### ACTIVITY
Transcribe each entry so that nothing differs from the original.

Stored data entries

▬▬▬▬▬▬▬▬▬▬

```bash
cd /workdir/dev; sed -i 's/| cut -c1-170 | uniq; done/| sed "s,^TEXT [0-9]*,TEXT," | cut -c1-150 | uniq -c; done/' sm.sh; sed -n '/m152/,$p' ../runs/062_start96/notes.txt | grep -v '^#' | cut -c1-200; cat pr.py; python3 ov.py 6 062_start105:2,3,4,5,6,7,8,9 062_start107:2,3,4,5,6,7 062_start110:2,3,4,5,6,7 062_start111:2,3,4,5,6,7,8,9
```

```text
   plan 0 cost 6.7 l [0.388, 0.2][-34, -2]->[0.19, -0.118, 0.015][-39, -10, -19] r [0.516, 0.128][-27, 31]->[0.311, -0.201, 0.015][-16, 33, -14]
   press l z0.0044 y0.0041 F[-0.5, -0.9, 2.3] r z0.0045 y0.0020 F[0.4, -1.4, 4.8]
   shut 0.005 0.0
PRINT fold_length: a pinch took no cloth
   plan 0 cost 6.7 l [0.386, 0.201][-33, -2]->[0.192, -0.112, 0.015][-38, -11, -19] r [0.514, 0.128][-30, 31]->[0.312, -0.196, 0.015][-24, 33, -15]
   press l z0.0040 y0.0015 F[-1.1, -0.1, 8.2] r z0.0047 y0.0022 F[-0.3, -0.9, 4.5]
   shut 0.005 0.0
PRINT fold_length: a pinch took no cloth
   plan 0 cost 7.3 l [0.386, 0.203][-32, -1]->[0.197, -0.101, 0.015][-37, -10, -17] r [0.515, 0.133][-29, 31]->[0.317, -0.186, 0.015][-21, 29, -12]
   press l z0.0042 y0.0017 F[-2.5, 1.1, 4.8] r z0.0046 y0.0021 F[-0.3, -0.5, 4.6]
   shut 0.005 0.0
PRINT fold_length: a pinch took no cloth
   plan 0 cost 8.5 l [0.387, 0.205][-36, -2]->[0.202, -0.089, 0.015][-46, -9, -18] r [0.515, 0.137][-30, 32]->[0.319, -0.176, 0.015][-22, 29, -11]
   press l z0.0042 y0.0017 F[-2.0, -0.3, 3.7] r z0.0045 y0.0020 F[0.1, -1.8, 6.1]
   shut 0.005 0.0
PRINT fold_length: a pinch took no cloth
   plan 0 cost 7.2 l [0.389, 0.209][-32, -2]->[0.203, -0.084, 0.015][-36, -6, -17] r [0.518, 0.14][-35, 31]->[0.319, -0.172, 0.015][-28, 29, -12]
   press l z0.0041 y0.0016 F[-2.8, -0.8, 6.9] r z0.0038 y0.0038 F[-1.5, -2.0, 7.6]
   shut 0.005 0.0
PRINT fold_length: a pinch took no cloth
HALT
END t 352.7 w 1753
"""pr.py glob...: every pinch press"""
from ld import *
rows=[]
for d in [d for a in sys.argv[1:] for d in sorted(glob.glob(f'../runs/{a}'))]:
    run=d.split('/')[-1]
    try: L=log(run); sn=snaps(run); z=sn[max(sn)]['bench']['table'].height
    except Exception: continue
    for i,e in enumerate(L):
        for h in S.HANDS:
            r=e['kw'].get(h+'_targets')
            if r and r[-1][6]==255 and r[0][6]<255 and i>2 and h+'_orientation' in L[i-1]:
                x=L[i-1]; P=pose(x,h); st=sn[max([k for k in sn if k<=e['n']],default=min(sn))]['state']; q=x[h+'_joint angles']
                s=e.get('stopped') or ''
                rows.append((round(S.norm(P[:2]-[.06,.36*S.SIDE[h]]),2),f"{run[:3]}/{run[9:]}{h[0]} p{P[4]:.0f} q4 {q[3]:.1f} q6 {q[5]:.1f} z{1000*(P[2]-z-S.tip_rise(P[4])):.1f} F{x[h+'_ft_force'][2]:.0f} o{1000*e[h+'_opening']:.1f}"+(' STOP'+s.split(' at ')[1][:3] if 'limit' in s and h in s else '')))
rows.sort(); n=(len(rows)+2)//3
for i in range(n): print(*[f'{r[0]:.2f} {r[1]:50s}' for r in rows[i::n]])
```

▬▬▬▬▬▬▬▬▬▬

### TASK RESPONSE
```bash
cd /workdir/dev; sed -i 's/| cut -c1-170 | uniq; done/| sed "s,^TEXT [0-9]*,TEXT," | cut -c1-150 | uniq -c; done/' sm.sh; sed -n '/m152/,$p' ../runs/062_start96/notes.txt | grep -v '^#' | cut -c1-200; cat pr.py; python3 ov.py 6 062_start105:2,3,4,5,6,7,8,9 062_start107:2,3,4,5,6,7 062_start110:2,3,4,5,6,7 062_start111:2,3,4,5,6,7,8,9
```

```text
   plan 0 cost 6.7 l [0.388, 0.2][-34, -2]->[0.19, -0.118, 0.015][-39, -10, -19] r [0.516, 0.128][-27, 31]->[0.311, -0.201, 0.015][-16, 33, -14]
   press l z0.0044 y0.0041 F[-0.5, -0.9, 2.3] r z0.0045 y0.0020 F[0.4, -1.4, 4.8]
   shut 0.005 0.0
PRINT fold_length: a pinch took no cloth
   plan 0 cost 6.7 l [0.386, 0.201][-33, -2]->[0.192, -0.112, 0.015][-38, -11, -19] r [0.514, 0.128][-30, 31]->[0.312, -0.196, 0.015][-24, 33, -15]
   press l z0.0040 y0.0015 F[-1.1, -0.1, 8.2] r z0.0047 y0.0022 F[-0.3, -0.9, 4.5]
   shut 0.005 0.0
PRINT fold_length: a pinch took no cloth
   plan 0 cost 7.3 l [0.386, 0.203][-32, -1]->[0.197, -0.101, 0.015][-37, -10, -17] r [0.515, 0.133][-29, 31]->[0.317, -0.186, 0.015][-21, 29, -12]
   press l z0.0042 y0.0017 F[-2.5, 1.1, 4.8] r z0.0046 y0.0021 F[-0.3, -0.5, 4.6]
   shut 0.005 0.0
PRINT fold_length: a pinch took no cloth
   plan 0 cost 8.5 l [0.387, 0.205][-36, -2]->[0.202, -0.089, 0.015][-46, -9, -18] r [0.515, 0.137][-30, 32]->[0.319, -0.176, 0.015][-22, 29, -11]
   press l z0.0042 y0.0017 F[-2.0, -0.3, 3.7] r z0.0045 y0.0020 F[0.1, -1.8, 6.1]
   shut 0.005 0.0
PRINT fold_length: a pinch took no cloth
   plan 0 cost 7.2 l [0.389, 0.209][-32, -2]->[0.203, -0.084, 0.015][-36, -6, -17] r [0.518, 0.14][-35, 31]->[0.319, -0.172, 0.015][-28, 29, -12]
   press l z0.0041 y0.0016 F[-2.8, -0.8, 6.9] r z0.0038 y0.0038 F[-1.5, -2.0, 7.6]
   shut 0.005 0.0
PRINT fold_length: a pinch took no cloth
HALT
END t 352.7 w 1753
"""pr.py glob...: every pinch press"""
from ld import *
rows=[]
for d in [d for a in sys.argv[1:] for d in sorted(glob.glob(f'../runs/{a}'))]:
    run=d.split('/')[-1]
    try: L=log(run); sn=snaps(run); z=sn[max(sn)]['bench']['table'].height
    except Exception: continue
    for i,e in enumerate(L):
        for h in S.HANDS:
            r=e['kw'].get(h+'_targets')
            if r and r[-1][6]==255 and r[0][6]<255 and i>2 and h+'_orientation' in L[i-1]:
                x=L[i-1]; P=pose(x,h); st=sn[max([k for k in sn if k<=e['n']],default=min(sn))]['state']; q=x[h+'_joint angles']
                s=e.get('stopped') or ''
                rows.append((round(S.norm(P[:2]-[.06,.36*S.SIDE[h]]),2),f"{run[:3]}/{run[9:]}{h[0]} p{P[4]:.0f} q4 {q[3]:.1f} q6 {q[5]:.1f} z{1000*(P[2]-z-S.tip_rise(P[4])):.1f} F{x[h+'_ft_force'][2]:.0f} o{1000*e[h+'_opening']:.1f}"+(' STOP'+s.split(' at ')[1][:3] if 'limit' in s and h in s else '')))
rows.sort(); n=(len(rows)+2)//3
for i in range(n): print(*[f'{r[0]:.2f} {r[1]:50s}' for r in rows[i::n]])
```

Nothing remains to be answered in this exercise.